IV - a autoridade competente designará, dentre os servidores do órgão ou entidade promotora da licitação, o pregoeiro e respectiva equipe de apoio, cuja atribuição inclui, dentre outras, o recebimento das propostas e lances, a análise de sua aceitabilidade e sua classificação, bem como a habilitação e a adjudicação do objeto do certame ao licitante vencedor.
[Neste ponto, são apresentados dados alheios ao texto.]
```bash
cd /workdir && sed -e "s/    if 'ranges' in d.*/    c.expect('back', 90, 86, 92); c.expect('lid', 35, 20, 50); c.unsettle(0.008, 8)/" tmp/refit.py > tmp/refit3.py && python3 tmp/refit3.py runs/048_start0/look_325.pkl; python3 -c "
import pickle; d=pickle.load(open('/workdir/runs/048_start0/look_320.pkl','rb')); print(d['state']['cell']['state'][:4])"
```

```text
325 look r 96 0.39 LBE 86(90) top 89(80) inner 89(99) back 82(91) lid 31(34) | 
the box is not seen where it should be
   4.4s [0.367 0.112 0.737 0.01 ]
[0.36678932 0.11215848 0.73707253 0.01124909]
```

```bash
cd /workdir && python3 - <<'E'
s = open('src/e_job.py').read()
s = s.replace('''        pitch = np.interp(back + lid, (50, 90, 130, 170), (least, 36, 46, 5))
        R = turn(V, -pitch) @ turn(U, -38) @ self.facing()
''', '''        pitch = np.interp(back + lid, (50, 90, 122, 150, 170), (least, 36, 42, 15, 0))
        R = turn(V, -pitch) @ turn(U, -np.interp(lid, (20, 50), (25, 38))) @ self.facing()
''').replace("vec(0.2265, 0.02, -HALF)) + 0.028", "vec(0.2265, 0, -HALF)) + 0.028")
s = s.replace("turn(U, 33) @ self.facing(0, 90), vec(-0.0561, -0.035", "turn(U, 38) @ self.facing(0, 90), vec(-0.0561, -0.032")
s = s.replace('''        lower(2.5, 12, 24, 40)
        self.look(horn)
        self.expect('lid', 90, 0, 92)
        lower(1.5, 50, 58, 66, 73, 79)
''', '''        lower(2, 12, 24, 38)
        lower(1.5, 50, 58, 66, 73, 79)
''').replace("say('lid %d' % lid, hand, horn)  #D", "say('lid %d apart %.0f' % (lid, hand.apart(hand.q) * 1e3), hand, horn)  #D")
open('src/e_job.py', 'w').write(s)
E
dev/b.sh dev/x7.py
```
Na verdade, o pregoeiro, a par de exercer funções relevantes, não homologa a licitação, não decidindo, portanto, o certame, o que caberá à autoridade legalmente investida desse poder, como dispõe o artigo 4º, inciso VII, da referida lei federal:

Art. 4º A fase externa do pregão será iniciada com a convocação dos interessados e observará as seguintes regras:

.....................................

XXII - homologada a licitação pela autoridade competente, o adjudicatário será convocado para assinar o contrato no prazo definido em edital;

Isto posto, entendemos que o exercício do cargo de Agente de Licitação e Contratos e das funções de Presidente e Membro da Comissão de Licitações e de Pregoeiro não induzem, por si sós, incompatibilidade para o exercício da advocacia, mas hipótese de impedimento, no âmbito da respectiva Administração (art. 30, I do EAOAB) em especial, sob o aspecto ético, quanto aos atos e participantes da própria licitação da qual participou, a fim de preservar o sigilo profissional e evitar a captação ou angariação de causas e clientes.